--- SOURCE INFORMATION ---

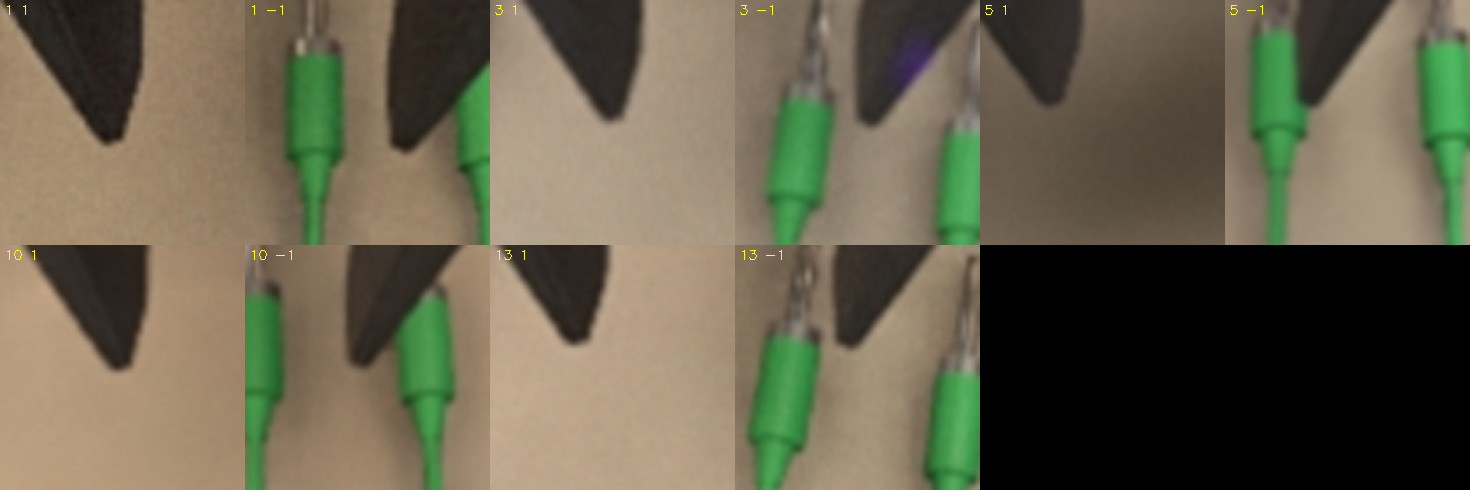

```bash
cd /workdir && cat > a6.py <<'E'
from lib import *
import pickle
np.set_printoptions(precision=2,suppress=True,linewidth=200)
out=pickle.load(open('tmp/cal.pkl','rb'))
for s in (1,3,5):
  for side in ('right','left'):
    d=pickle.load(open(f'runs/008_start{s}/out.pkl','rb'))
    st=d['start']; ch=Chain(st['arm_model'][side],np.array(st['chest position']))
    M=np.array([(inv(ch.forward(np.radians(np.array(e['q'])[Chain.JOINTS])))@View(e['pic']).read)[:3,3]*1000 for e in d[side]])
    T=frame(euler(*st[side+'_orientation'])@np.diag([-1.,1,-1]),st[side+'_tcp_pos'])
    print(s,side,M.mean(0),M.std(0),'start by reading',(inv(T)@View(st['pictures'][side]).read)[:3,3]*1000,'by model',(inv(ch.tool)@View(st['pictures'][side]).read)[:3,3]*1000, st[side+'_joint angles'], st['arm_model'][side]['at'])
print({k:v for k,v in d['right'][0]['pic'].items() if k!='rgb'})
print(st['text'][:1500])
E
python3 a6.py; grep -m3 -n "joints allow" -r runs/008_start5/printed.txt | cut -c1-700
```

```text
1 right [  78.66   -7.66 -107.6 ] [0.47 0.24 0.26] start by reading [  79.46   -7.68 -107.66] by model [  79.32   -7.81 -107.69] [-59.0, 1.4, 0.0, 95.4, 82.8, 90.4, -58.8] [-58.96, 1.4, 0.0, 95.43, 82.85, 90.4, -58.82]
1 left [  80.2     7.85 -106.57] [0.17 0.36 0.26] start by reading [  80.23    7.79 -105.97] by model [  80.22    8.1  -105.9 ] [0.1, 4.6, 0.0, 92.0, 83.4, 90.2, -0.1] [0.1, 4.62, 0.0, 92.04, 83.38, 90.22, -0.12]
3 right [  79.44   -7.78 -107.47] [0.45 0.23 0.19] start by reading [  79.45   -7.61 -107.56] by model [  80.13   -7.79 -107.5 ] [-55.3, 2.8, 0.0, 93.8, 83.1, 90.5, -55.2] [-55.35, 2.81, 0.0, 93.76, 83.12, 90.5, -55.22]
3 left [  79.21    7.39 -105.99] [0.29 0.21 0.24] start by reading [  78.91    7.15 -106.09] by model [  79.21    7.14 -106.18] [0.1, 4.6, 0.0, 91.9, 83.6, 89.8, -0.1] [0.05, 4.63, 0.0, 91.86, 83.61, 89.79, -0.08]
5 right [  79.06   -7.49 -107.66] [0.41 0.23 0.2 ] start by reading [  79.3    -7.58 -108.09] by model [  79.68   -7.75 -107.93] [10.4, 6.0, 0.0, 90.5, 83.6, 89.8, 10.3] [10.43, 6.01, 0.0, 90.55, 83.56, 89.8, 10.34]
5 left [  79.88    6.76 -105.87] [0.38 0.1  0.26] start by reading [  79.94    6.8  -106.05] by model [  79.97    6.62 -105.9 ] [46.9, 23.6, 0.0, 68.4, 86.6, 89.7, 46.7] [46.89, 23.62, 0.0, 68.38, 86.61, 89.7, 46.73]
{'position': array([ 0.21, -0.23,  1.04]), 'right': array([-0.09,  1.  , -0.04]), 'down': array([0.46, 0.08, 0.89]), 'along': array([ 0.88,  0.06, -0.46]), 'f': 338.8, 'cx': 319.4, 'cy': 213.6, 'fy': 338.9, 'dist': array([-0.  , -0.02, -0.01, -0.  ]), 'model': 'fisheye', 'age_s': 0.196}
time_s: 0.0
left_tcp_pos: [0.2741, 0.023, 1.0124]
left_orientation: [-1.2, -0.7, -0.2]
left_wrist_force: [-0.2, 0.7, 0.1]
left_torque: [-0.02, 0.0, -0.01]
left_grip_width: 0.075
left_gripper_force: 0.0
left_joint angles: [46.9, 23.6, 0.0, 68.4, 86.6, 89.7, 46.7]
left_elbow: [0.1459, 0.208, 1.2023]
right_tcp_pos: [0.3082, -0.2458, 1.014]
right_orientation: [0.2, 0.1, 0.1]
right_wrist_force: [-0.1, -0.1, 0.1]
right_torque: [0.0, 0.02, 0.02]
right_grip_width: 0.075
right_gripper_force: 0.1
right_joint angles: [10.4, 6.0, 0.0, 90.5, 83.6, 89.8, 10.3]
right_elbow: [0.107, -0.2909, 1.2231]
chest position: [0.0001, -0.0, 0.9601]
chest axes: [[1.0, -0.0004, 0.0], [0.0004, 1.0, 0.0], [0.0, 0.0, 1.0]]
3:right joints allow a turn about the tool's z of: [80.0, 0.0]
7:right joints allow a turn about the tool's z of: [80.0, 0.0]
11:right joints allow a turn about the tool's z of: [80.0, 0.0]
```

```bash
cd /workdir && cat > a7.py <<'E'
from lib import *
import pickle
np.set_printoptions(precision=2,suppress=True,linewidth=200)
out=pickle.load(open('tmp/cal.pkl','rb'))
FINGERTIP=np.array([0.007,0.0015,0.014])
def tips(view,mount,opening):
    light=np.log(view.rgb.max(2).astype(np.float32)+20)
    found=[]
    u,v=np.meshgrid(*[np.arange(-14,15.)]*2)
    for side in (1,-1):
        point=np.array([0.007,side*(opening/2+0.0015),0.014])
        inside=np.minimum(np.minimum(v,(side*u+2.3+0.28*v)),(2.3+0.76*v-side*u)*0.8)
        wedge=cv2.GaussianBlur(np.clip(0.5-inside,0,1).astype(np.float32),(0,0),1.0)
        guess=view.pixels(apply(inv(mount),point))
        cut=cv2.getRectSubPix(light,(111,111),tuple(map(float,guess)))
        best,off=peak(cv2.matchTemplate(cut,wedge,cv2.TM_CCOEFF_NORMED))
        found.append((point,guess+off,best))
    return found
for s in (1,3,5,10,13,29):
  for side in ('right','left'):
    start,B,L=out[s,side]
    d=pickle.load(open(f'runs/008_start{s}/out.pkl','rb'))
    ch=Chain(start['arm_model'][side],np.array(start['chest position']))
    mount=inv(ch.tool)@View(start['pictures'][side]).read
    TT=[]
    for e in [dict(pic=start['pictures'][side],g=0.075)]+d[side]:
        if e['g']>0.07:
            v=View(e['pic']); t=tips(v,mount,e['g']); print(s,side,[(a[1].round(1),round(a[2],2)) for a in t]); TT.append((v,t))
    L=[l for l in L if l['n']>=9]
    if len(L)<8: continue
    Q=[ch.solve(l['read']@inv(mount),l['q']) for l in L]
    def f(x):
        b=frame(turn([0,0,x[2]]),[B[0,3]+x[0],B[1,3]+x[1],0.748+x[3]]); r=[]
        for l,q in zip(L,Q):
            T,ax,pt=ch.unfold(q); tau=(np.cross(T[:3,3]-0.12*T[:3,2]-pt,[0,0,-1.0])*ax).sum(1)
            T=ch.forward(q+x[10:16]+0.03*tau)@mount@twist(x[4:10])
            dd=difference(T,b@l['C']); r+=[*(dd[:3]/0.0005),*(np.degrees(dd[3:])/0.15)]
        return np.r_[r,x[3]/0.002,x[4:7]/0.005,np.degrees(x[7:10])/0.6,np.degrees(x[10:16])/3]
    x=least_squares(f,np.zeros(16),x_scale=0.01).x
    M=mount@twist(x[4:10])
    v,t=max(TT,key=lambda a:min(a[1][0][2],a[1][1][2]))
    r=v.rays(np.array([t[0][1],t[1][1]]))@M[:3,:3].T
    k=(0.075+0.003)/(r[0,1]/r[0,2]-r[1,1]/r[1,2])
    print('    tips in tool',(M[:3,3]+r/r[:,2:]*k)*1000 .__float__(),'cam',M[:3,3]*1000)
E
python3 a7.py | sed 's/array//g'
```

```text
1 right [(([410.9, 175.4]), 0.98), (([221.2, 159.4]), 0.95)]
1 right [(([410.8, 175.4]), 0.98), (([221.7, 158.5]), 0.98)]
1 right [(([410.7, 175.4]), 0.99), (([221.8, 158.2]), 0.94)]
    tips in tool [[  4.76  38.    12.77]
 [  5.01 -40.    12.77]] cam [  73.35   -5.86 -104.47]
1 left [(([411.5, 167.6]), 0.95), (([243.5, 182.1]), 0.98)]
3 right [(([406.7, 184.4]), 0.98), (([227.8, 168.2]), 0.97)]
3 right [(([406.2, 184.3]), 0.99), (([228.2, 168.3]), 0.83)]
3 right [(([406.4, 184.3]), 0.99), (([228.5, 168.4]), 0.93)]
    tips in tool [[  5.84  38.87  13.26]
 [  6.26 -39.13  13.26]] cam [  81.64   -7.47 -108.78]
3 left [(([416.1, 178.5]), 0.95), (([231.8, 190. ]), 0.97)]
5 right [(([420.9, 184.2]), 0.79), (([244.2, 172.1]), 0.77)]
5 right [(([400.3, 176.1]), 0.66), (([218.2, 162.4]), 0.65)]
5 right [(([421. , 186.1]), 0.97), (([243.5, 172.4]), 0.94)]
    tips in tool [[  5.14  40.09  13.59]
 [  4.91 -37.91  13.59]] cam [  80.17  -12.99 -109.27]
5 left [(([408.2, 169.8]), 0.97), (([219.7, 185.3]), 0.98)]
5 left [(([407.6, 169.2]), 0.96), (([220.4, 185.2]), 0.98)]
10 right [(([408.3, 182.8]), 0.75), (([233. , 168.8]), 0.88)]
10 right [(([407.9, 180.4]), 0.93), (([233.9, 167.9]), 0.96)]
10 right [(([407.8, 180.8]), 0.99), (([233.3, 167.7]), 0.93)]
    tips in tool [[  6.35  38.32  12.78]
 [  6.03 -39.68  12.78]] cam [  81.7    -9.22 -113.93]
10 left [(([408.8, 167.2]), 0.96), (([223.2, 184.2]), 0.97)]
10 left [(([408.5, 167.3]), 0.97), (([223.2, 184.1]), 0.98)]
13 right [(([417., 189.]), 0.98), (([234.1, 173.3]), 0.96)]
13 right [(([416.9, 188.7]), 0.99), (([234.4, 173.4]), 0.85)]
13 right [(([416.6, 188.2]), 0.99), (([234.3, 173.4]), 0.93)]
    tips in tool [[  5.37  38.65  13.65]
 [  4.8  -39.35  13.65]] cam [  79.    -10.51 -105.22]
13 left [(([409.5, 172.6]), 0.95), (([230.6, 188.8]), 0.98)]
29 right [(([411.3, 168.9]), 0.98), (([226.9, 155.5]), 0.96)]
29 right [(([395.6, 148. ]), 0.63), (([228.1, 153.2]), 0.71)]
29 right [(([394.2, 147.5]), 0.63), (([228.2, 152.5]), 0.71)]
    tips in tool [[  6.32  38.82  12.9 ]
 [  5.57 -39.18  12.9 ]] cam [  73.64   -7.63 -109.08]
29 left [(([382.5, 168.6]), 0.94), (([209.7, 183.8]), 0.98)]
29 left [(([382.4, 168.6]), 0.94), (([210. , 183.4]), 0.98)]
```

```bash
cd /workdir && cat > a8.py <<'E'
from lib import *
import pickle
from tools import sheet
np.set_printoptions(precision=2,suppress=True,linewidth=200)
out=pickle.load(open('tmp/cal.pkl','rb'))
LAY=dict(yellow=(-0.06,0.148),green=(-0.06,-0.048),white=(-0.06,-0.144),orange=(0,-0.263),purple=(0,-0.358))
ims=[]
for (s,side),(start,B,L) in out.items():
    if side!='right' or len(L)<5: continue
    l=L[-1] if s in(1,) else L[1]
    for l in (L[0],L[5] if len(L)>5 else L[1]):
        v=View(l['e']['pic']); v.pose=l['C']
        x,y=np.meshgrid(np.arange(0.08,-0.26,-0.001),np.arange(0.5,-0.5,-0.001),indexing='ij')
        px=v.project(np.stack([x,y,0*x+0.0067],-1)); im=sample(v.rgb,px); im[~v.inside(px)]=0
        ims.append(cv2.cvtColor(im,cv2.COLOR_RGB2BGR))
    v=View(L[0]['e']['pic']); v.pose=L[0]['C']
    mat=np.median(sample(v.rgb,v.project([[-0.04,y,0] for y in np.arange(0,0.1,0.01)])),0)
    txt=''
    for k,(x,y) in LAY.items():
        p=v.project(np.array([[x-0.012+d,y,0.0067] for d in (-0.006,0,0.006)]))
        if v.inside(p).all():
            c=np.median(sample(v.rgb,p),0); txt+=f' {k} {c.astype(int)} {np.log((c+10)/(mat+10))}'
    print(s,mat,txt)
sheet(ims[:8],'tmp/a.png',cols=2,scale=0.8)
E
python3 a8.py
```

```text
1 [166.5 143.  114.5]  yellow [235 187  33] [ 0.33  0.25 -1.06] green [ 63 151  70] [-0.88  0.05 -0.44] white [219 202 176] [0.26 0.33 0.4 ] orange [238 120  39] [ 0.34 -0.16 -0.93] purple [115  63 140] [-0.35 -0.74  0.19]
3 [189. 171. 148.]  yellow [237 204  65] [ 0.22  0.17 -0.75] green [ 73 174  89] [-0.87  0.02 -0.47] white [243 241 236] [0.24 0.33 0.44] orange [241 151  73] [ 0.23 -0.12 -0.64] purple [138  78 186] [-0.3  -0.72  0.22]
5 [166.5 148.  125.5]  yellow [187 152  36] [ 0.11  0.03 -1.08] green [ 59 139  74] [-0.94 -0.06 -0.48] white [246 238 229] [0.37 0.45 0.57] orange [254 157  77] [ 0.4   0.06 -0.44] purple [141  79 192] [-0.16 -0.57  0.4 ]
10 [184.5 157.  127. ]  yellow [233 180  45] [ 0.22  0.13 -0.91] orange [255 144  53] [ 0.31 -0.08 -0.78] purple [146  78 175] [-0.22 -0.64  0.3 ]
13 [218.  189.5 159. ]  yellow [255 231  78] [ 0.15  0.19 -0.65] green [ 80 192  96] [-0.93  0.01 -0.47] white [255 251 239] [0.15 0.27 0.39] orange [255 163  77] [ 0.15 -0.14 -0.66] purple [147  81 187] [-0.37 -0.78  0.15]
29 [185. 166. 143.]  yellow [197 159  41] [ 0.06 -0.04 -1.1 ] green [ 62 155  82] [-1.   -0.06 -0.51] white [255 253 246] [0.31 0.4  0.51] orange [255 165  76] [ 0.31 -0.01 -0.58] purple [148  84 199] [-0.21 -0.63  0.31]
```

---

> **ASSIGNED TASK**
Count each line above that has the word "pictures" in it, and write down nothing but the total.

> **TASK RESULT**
3